On July 5, 2023, the BOE (Official State Gazette) published Royal Decree 571/2023, dated July 4, 2023, concerning foreign investments. This decree is set to take effect on September 1, 2023. It marks a significant milestone as it approves the new regulatory framework associated with Law 19/2003, enacted on July 4, 2003. Law 19/2003 establishes the legal foundations for international capital movements and economic transactions while also implementing crucial measures to combat money laundering. Importantly, this Royal Decree replaces the prior regulation outlined in Royal Decree 664/1999, dated April 23, 1999.
This new regulation represents a comprehensive update in the domain of declarations for both inbound and outbound direct investments. Furthermore, it formalizes and solidifies the suspension regime for the release of foreign investments, a measure originally introduced during the Covid-19 pandemic in our legal framework. These modifications are carried out through amendments to Law 19/2003, providing the legal framework for capital movements and international economic transactions.
In this article, our primary focus is on the modifications introduced by the regulation concerning reporting obligations for statistical purposes regarding Spanish investments abroad and foreign investments in Spain, particularly those that do not necessitate prior authorization.
In broad terms, the regulation stipulates that the obligation to declare applies exclusively to investments that reach a 10% stake in the capital or voting rights of the receiving entity. Nevertheless, the scope of situations requiring such declarations has been broadened to encompass the following:
- Acquisitions of participations or shares in closed-end collective investment institutions. The obligation for declaration arises when the participation equals or exceeds 10% of the entity’s equity or capital. It’s essential to note that, in such cases, the managing entities now bear the responsibility for filing declarations, a task that was previously assigned to the investors.
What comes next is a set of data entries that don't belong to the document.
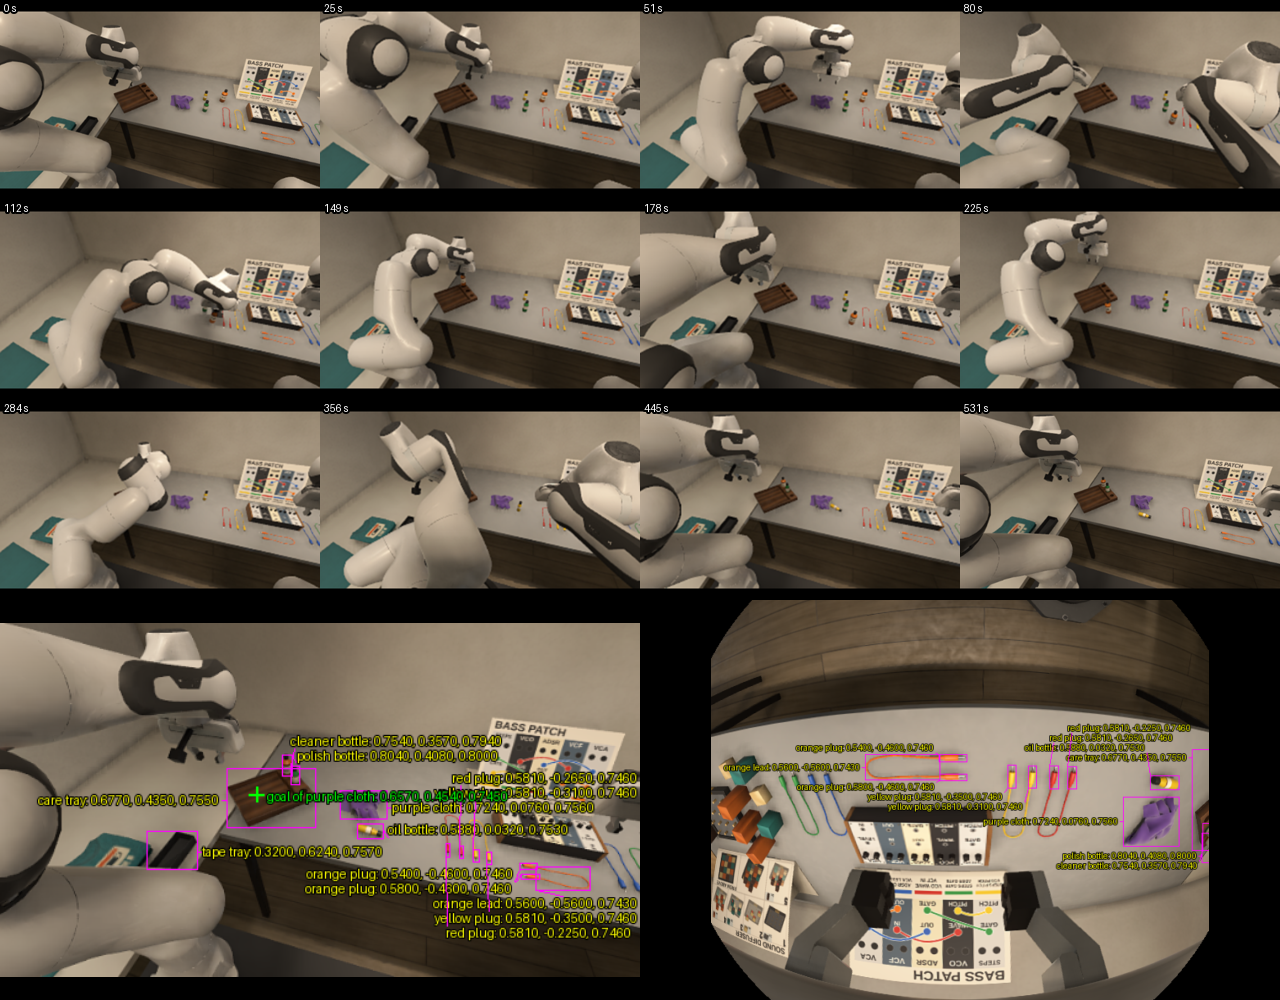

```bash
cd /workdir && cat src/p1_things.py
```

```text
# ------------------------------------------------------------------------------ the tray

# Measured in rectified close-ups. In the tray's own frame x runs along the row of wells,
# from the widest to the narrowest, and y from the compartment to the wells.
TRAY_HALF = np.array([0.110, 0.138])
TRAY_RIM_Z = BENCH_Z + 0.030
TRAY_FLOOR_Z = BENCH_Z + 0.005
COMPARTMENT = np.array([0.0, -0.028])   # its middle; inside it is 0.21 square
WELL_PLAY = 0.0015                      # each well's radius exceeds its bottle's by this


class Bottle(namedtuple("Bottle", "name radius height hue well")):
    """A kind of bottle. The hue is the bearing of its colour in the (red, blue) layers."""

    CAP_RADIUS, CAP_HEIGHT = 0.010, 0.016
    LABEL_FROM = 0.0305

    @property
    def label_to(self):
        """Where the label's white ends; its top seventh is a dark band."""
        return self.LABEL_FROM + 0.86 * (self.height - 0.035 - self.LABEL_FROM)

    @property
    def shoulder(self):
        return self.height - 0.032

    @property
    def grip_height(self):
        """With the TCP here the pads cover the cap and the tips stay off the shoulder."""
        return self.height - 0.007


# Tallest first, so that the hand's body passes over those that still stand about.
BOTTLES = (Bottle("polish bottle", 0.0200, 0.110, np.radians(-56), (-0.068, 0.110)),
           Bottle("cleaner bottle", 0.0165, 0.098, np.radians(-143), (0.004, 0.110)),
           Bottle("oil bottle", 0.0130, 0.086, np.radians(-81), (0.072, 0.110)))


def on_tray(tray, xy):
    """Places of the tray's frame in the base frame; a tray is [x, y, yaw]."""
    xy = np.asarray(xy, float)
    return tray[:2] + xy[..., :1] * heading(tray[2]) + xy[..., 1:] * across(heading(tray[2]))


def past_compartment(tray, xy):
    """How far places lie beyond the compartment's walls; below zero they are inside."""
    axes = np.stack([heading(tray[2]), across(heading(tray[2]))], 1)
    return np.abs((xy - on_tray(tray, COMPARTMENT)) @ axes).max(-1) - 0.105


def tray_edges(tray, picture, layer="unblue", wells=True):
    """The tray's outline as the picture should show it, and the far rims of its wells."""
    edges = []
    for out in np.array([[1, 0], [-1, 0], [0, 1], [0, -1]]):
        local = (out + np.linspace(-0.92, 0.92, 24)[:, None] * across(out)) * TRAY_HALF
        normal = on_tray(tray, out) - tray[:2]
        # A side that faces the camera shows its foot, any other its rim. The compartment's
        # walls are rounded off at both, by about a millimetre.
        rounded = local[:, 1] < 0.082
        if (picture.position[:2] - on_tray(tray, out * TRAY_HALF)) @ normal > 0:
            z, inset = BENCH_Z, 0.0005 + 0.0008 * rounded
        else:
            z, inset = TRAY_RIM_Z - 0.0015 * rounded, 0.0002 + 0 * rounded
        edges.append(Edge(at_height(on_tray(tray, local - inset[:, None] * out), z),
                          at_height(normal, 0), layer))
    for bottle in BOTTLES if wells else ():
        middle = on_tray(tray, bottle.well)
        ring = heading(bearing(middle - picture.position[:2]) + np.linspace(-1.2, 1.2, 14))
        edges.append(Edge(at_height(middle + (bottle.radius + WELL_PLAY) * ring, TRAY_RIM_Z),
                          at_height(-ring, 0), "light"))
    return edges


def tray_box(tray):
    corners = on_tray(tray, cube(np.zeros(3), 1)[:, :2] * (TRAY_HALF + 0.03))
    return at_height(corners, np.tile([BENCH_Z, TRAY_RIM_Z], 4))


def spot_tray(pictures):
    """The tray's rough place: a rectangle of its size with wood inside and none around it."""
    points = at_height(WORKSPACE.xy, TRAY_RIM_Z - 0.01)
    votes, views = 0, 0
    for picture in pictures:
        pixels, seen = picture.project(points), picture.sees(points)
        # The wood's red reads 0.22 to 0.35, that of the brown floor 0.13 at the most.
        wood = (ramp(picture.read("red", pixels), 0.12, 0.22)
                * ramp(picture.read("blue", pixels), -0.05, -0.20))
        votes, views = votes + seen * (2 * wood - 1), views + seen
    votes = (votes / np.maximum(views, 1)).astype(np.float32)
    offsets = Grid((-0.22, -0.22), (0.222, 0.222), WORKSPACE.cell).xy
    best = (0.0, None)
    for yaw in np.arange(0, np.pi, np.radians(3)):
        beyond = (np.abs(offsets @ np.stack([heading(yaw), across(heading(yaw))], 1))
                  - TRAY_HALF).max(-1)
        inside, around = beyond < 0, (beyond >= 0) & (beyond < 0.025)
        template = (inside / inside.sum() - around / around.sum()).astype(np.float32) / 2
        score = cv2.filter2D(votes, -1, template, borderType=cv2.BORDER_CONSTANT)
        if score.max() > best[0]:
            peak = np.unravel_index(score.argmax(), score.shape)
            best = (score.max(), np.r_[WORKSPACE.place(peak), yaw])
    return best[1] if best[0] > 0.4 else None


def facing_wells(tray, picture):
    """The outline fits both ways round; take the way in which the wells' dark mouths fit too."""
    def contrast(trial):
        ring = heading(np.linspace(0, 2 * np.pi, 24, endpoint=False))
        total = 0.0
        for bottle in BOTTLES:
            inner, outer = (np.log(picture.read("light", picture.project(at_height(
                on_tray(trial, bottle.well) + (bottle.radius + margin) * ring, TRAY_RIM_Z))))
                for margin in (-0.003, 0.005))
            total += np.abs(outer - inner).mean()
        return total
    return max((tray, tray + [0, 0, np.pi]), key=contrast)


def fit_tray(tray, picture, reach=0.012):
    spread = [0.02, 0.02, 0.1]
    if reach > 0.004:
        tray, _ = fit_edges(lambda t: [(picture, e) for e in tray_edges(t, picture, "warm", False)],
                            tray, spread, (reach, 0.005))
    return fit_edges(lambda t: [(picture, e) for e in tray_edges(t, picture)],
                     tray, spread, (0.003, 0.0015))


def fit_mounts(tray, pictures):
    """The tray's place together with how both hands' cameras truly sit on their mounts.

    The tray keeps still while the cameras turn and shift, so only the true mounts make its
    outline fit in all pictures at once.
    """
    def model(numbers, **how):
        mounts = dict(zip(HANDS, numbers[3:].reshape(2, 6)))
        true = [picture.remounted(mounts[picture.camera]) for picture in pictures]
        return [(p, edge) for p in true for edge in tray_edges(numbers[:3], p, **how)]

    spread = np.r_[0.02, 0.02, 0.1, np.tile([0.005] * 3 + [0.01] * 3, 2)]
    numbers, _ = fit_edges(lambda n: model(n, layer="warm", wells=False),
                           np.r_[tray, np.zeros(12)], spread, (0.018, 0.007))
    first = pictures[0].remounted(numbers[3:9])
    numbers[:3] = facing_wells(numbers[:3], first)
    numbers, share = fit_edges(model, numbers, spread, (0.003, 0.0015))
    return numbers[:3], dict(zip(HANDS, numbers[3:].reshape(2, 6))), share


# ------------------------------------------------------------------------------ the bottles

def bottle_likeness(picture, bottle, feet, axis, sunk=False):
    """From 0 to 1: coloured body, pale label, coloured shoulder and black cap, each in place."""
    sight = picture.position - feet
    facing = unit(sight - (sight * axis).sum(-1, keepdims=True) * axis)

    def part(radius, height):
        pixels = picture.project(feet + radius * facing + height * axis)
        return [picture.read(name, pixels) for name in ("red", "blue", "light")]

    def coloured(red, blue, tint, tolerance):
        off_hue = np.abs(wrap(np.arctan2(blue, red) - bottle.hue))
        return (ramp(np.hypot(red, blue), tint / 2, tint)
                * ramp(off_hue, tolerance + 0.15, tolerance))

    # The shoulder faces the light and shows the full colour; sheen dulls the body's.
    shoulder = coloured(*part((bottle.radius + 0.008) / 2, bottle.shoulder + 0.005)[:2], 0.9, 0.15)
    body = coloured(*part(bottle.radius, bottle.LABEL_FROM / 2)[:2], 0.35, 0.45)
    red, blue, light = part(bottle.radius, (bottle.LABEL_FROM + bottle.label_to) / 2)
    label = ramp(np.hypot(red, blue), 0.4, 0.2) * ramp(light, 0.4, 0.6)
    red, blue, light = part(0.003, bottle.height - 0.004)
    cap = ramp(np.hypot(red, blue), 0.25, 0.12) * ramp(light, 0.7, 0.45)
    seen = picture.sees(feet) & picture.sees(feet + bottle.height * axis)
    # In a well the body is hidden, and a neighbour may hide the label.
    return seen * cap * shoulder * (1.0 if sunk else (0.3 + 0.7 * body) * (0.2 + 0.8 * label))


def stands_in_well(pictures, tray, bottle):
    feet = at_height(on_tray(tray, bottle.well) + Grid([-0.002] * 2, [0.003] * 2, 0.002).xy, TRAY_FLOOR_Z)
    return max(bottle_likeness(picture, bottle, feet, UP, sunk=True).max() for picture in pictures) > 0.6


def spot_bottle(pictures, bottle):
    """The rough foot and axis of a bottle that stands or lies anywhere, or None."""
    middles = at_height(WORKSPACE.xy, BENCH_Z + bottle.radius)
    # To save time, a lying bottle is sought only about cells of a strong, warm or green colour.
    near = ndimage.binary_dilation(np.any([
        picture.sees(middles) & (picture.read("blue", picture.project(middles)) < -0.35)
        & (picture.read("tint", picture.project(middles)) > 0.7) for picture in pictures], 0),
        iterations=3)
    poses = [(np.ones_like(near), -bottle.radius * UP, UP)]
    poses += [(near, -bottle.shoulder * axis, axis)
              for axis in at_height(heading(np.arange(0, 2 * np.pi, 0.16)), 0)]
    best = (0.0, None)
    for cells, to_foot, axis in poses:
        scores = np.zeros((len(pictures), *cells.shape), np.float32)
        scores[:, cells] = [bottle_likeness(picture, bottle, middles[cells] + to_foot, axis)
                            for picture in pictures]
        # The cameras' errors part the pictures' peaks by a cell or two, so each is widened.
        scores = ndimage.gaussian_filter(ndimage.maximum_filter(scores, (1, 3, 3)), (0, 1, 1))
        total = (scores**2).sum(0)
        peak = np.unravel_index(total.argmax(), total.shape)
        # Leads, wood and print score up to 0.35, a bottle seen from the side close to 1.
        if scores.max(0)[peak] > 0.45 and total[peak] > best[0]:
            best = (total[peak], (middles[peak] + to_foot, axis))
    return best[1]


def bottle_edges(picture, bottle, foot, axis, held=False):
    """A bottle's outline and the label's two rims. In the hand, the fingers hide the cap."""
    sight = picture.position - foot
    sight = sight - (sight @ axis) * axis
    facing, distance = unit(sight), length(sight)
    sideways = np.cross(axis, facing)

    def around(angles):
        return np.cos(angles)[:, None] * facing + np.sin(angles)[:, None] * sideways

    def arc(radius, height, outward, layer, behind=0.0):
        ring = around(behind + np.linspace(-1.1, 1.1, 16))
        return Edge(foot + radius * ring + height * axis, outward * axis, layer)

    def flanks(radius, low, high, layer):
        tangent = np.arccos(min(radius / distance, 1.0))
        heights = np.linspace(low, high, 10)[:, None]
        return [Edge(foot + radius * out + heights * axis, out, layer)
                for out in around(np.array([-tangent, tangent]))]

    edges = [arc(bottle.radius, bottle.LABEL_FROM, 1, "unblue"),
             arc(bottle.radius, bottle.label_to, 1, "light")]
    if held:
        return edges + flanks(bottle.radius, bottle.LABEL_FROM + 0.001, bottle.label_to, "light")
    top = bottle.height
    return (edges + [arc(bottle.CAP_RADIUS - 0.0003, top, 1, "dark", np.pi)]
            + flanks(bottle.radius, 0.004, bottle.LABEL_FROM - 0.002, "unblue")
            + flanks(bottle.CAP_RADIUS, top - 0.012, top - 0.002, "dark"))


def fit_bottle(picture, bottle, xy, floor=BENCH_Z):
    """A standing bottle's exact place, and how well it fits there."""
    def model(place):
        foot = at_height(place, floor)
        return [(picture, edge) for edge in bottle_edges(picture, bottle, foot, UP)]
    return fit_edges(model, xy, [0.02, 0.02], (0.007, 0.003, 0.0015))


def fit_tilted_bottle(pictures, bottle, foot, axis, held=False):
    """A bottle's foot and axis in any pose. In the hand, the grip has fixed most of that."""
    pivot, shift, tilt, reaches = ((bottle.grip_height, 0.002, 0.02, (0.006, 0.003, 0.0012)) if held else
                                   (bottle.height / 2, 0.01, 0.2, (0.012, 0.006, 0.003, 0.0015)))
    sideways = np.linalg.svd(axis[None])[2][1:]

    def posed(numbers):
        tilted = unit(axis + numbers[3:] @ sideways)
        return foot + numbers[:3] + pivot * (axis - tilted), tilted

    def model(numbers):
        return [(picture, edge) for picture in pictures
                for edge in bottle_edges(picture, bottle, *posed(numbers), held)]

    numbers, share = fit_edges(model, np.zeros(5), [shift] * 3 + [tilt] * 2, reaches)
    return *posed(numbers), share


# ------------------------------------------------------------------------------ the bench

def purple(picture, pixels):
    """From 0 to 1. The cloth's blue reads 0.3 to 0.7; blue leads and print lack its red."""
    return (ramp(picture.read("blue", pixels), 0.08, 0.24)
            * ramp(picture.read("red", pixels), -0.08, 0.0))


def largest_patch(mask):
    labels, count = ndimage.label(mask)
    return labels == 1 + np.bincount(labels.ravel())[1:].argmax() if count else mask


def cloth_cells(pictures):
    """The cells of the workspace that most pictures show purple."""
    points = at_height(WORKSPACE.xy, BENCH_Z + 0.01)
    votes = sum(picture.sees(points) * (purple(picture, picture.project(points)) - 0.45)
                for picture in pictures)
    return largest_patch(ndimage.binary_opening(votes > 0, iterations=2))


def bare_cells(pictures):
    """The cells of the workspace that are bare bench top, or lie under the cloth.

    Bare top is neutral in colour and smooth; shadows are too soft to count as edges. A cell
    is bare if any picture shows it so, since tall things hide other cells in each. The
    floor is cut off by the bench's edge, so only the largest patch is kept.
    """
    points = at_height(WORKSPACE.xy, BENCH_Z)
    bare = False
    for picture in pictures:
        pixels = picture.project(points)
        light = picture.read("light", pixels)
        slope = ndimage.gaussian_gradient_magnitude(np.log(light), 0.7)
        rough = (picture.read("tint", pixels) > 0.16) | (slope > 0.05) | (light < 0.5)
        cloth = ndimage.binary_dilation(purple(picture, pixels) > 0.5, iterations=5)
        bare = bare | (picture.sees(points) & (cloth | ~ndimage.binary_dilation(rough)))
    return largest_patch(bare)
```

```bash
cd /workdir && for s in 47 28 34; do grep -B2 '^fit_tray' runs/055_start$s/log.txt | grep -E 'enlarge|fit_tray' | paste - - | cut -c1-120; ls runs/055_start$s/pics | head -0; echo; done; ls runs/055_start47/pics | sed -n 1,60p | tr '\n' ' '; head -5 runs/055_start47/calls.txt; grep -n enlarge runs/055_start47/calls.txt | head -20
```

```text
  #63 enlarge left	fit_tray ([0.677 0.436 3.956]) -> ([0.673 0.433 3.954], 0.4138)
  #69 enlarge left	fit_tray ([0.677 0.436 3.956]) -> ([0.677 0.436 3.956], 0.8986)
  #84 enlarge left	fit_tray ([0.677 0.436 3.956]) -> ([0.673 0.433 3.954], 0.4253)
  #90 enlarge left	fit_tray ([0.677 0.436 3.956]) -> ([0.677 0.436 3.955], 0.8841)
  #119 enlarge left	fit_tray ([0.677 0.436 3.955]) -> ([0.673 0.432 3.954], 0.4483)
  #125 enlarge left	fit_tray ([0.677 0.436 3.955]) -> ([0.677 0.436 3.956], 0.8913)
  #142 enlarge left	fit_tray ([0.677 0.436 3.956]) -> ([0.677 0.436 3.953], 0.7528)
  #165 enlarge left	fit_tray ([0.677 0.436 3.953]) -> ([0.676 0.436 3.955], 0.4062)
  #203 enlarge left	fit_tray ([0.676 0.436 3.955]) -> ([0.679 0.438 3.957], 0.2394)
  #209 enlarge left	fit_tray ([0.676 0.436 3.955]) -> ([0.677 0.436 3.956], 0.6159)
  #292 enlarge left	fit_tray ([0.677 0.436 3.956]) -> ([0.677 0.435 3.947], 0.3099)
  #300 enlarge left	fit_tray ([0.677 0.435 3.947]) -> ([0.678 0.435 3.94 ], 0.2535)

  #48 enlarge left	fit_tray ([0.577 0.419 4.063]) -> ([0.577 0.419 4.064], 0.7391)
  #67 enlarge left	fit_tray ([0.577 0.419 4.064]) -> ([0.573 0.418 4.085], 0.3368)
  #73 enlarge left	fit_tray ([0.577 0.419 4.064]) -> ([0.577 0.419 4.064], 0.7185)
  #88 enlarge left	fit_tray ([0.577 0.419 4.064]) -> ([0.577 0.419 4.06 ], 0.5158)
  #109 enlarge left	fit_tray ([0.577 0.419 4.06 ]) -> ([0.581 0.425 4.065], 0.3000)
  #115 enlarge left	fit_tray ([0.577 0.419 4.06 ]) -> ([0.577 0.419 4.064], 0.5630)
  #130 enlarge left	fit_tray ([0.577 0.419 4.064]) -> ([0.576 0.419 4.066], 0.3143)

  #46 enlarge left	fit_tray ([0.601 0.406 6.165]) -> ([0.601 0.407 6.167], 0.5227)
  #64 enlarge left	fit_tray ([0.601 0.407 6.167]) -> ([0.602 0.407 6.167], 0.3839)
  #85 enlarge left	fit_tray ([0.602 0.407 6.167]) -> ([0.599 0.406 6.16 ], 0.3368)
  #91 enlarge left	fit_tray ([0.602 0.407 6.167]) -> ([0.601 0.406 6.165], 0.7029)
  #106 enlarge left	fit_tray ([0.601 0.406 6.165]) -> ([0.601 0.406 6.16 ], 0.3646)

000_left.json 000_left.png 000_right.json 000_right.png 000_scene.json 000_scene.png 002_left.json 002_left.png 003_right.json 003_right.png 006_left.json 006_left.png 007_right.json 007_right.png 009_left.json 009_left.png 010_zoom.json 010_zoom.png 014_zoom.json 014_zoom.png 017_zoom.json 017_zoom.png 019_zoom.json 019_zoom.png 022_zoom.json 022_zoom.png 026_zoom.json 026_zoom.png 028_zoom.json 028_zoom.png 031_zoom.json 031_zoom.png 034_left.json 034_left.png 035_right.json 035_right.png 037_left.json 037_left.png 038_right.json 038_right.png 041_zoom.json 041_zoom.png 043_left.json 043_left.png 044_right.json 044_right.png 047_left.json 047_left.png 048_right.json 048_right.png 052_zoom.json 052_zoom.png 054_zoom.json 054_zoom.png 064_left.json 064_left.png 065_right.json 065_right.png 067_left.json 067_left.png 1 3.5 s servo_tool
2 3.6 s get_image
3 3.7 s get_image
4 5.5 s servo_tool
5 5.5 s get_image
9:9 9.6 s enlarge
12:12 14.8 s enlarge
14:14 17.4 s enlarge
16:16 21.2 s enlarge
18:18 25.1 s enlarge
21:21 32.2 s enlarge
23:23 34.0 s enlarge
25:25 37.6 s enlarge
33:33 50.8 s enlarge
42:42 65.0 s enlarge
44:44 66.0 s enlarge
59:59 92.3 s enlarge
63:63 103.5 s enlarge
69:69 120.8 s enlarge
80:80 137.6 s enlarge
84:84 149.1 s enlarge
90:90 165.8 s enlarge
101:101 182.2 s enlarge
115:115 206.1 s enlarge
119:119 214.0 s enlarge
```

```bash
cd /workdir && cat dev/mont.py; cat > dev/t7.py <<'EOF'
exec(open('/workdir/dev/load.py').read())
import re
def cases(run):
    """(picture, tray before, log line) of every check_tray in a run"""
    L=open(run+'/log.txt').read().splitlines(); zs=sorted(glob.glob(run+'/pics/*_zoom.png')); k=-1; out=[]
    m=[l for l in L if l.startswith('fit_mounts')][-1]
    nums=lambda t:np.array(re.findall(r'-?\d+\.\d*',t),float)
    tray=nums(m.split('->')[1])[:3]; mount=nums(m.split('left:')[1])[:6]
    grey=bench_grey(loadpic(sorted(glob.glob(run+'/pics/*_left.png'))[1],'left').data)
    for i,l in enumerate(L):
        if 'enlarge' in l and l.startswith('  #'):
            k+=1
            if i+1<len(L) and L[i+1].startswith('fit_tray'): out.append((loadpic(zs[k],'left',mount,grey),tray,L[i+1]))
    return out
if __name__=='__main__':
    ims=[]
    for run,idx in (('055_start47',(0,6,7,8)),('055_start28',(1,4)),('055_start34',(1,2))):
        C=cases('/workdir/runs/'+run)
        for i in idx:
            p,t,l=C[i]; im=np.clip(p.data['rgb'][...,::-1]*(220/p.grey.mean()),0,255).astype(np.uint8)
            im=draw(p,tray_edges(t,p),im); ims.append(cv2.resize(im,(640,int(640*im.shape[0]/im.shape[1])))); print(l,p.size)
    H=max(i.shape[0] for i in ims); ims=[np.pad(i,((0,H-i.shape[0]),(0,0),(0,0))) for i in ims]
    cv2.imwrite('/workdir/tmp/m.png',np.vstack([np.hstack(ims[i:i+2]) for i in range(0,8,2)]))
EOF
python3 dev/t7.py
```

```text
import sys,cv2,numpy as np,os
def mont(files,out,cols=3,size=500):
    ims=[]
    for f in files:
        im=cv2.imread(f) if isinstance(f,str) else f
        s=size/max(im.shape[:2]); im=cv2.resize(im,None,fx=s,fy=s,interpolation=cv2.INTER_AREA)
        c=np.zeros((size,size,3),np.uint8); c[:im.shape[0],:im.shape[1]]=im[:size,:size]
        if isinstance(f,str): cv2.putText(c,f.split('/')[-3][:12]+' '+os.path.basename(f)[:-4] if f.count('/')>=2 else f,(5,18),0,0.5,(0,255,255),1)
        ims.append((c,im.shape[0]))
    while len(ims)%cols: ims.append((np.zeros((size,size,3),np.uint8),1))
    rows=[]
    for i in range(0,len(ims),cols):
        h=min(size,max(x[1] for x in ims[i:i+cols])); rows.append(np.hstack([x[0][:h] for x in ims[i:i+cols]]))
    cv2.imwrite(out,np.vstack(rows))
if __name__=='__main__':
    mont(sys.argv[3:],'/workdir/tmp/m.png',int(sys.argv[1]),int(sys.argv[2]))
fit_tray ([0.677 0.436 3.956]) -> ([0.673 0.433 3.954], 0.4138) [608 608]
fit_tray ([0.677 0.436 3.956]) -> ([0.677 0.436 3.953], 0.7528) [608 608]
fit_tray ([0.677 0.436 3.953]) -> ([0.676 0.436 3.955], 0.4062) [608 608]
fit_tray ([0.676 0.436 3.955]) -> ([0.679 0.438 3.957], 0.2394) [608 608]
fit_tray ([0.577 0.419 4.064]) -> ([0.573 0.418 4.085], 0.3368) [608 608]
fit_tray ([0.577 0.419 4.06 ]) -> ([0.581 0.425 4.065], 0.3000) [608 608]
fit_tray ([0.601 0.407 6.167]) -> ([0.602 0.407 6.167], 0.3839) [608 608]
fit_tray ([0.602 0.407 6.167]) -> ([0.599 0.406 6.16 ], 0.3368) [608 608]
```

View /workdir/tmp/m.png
- Contributions by shareholders to the net worth that do not lead to an increase in the capital stock. This requirement applies when the shareholder holds a share equal to or greater than 10%.
- Financing provided to companies or branches by group companies, using methods such as deposits, credits, loans, negotiable securities, or other debt instruments. This requirement kicks in for amounts exceeding 1 million euros and repayment periods extending beyond one calendar year.
- Reinvestment of profits into companies executed by an investor holding an interest equal to or greater than 10% of the capital stock.
- In this section, we delve into the alterations in investment thresholds that dictate the necessity of a declaration. These modifications are an essential aspect of the new regulations and exert a substantial influence on reporting obligations in various scenarios.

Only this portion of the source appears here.